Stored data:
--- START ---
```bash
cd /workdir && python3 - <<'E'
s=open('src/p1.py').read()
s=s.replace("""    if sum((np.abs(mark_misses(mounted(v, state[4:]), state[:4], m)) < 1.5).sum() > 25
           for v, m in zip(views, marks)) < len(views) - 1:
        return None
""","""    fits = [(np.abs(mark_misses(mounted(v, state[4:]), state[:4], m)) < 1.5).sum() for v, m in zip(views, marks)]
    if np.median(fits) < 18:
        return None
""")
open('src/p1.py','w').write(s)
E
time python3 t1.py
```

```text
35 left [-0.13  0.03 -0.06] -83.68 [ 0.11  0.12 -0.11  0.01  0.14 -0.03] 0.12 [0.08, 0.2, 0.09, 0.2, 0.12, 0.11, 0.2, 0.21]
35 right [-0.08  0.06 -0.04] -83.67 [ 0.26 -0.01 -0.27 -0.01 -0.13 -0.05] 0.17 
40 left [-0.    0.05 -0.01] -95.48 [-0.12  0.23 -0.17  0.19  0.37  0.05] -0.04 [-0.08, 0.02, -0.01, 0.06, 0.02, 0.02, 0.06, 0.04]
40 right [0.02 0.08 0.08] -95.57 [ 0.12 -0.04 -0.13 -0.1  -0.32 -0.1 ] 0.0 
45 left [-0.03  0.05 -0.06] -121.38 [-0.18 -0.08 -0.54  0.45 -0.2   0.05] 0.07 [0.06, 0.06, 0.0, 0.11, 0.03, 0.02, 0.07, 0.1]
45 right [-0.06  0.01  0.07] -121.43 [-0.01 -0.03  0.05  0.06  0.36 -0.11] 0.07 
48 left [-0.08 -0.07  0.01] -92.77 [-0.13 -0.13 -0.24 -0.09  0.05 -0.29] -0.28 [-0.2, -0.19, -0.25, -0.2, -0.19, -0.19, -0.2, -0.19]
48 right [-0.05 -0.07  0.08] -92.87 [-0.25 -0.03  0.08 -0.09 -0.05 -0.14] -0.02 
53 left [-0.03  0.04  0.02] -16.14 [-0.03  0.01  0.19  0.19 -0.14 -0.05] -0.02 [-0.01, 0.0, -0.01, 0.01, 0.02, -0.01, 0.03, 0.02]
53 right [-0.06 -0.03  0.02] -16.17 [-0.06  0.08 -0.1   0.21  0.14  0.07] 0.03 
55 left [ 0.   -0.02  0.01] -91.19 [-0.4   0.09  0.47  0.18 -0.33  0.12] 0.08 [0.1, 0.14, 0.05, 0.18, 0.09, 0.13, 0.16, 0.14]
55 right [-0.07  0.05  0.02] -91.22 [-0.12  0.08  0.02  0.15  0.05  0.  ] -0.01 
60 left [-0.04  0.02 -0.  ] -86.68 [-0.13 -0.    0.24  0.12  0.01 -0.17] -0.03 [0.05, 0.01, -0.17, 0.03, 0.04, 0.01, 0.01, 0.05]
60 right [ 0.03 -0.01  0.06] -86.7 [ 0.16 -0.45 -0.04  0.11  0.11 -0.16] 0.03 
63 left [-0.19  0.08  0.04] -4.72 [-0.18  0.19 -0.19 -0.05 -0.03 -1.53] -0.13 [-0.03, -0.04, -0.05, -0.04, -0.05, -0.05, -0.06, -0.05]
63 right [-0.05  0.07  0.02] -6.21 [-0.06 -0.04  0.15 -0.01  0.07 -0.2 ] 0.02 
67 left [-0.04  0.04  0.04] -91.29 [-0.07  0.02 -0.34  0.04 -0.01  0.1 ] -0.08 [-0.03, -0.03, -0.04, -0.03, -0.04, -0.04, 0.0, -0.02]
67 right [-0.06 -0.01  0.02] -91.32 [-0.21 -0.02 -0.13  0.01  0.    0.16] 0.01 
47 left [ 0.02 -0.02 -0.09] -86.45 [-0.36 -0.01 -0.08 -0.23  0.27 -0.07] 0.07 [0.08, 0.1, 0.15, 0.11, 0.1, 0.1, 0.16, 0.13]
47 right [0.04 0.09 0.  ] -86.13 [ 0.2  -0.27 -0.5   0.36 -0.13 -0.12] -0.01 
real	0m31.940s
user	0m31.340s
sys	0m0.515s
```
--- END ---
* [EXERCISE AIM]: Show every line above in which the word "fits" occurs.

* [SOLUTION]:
""","""    fits = [(np.abs(mark_misses(mounted(v, state[4:]), state[:4], m)) < 1.5).sum() for v, m in zip(views, marks)]
    if np.median(fits) < 18:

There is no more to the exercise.